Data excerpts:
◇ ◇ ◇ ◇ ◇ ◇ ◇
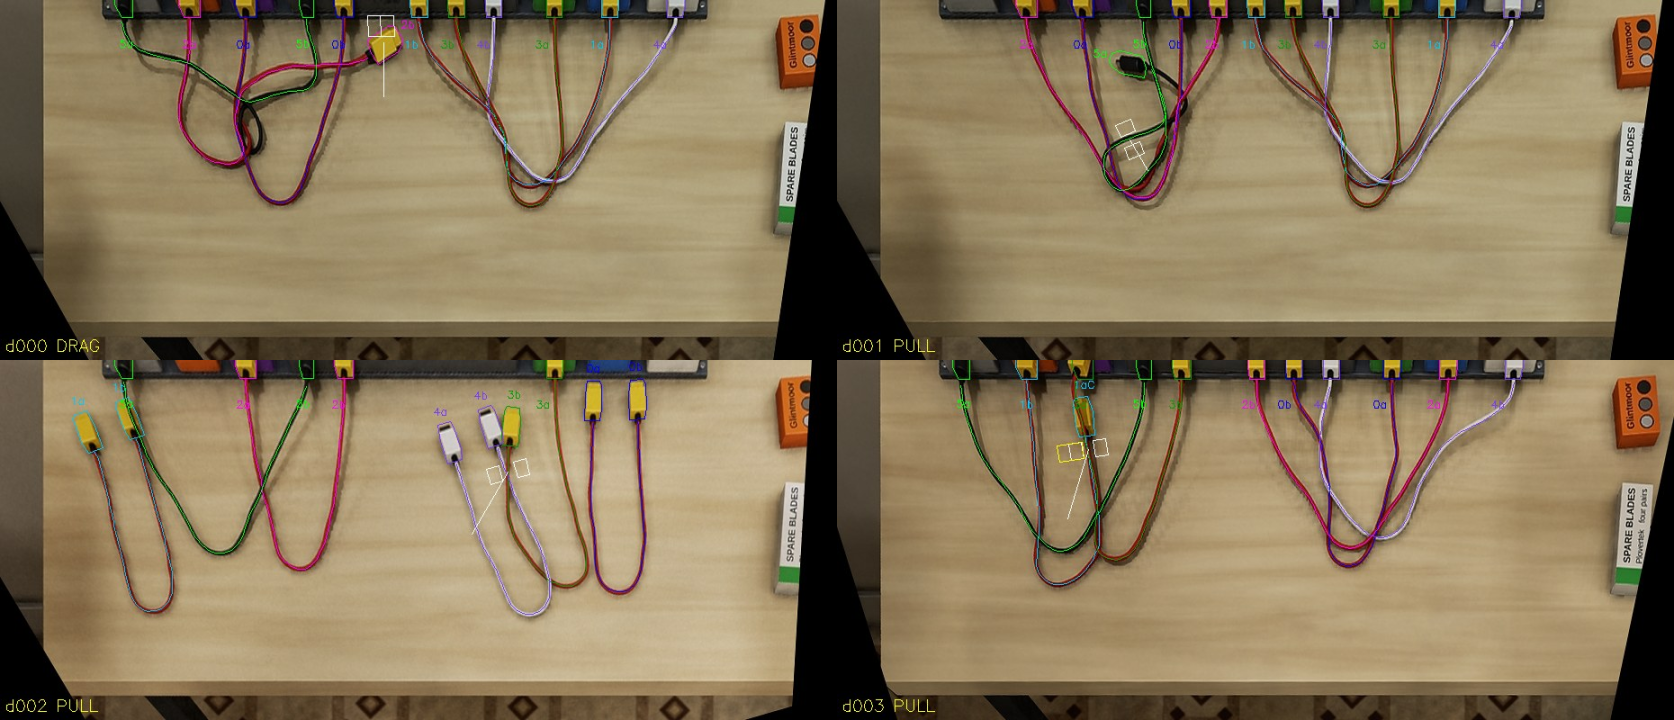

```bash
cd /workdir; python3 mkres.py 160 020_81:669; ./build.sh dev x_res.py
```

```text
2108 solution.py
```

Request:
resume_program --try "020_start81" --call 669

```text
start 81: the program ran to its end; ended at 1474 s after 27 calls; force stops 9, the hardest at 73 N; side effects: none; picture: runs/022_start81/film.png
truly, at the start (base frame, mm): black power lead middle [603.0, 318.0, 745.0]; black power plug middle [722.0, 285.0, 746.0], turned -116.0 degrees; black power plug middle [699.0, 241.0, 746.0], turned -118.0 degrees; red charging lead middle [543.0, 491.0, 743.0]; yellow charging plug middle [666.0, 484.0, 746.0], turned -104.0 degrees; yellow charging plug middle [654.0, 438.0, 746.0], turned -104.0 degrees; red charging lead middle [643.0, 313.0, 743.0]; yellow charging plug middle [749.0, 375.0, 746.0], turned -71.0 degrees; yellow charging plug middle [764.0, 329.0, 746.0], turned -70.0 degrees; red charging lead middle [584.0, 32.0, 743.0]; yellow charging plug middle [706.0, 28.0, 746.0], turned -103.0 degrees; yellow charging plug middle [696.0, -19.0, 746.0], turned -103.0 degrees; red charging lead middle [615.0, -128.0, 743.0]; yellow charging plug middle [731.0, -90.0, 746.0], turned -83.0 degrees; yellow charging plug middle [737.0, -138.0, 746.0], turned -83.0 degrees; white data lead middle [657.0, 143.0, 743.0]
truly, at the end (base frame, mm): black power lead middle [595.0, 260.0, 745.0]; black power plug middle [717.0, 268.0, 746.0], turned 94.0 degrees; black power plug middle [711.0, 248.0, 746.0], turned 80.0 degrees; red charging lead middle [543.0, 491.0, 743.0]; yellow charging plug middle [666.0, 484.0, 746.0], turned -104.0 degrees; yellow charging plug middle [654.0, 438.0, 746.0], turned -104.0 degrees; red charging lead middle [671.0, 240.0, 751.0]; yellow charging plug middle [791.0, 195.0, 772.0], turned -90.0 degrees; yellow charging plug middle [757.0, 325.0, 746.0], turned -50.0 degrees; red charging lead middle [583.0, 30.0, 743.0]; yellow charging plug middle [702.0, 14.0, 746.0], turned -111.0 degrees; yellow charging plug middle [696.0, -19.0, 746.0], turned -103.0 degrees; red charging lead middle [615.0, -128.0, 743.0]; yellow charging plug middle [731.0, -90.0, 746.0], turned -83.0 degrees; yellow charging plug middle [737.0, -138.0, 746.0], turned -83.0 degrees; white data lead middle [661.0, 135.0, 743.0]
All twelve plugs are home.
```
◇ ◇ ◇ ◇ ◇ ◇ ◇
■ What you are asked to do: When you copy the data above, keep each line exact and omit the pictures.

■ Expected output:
```bash
cd /workdir; python3 mkres.py 160 020_81:669; ./build.sh dev x_res.py
```

```text
2108 solution.py
```

Request:
resume_program --try "020_start81" --call 669

```text
start 81: the program ran to its end; ended at 1474 s after 27 calls; force stops 9, the hardest at 73 N; side effects: none; picture: runs/022_start81/film.png
truly, at the start (base frame, mm): black power lead middle [603.0, 318.0, 745.0]; black power plug middle [722.0, 285.0, 746.0], turned -116.0 degrees; black power plug middle [699.0, 241.0, 746.0], turned -118.0 degrees; red charging lead middle [543.0, 491.0, 743.0]; yellow charging plug middle [666.0, 484.0, 746.0], turned -104.0 degrees; yellow charging plug middle [654.0, 438.0, 746.0], turned -104.0 degrees; red charging lead middle [643.0, 313.0, 743.0]; yellow charging plug middle [749.0, 375.0, 746.0], turned -71.0 degrees; yellow charging plug middle [764.0, 329.0, 746.0], turned -70.0 degrees; red charging lead middle [584.0, 32.0, 743.0]; yellow charging plug middle [706.0, 28.0, 746.0], turned -103.0 degrees; yellow charging plug middle [696.0, -19.0, 746.0], turned -103.0 degrees; red charging lead middle [615.0, -128.0, 743.0]; yellow charging plug middle [731.0, -90.0, 746.0], turned -83.0 degrees; yellow charging plug middle [737.0, -138.0, 746.0], turned -83.0 degrees; white data lead middle [657.0, 143.0, 743.0]
truly, at the end (base frame, mm): black power lead middle [595.0, 260.0, 745.0]; black power plug middle [717.0, 268.0, 746.0], turned 94.0 degrees; black power plug middle [711.0, 248.0, 746.0], turned 80.0 degrees; red charging lead middle [543.0, 491.0, 743.0]; yellow charging plug middle [666.0, 484.0, 746.0], turned -104.0 degrees; yellow charging plug middle [654.0, 438.0, 746.0], turned -104.0 degrees; red charging lead middle [671.0, 240.0, 751.0]; yellow charging plug middle [791.0, 195.0, 772.0], turned -90.0 degrees; yellow charging plug middle [757.0, 325.0, 746.0], turned -50.0 degrees; red charging lead middle [583.0, 30.0, 743.0]; yellow charging plug middle [702.0, 14.0, 746.0], turned -111.0 degrees; yellow charging plug middle [696.0, -19.0, 746.0], turned -103.0 degrees; red charging lead middle [615.0, -128.0, 743.0]; yellow charging plug middle [731.0, -90.0, 746.0], turned -83.0 degrees; yellow charging plug middle [737.0, -138.0, 746.0], turned -83.0 degrees; white data lead middle [661.0, 135.0, 743.0]
All twelve plugs are home.
```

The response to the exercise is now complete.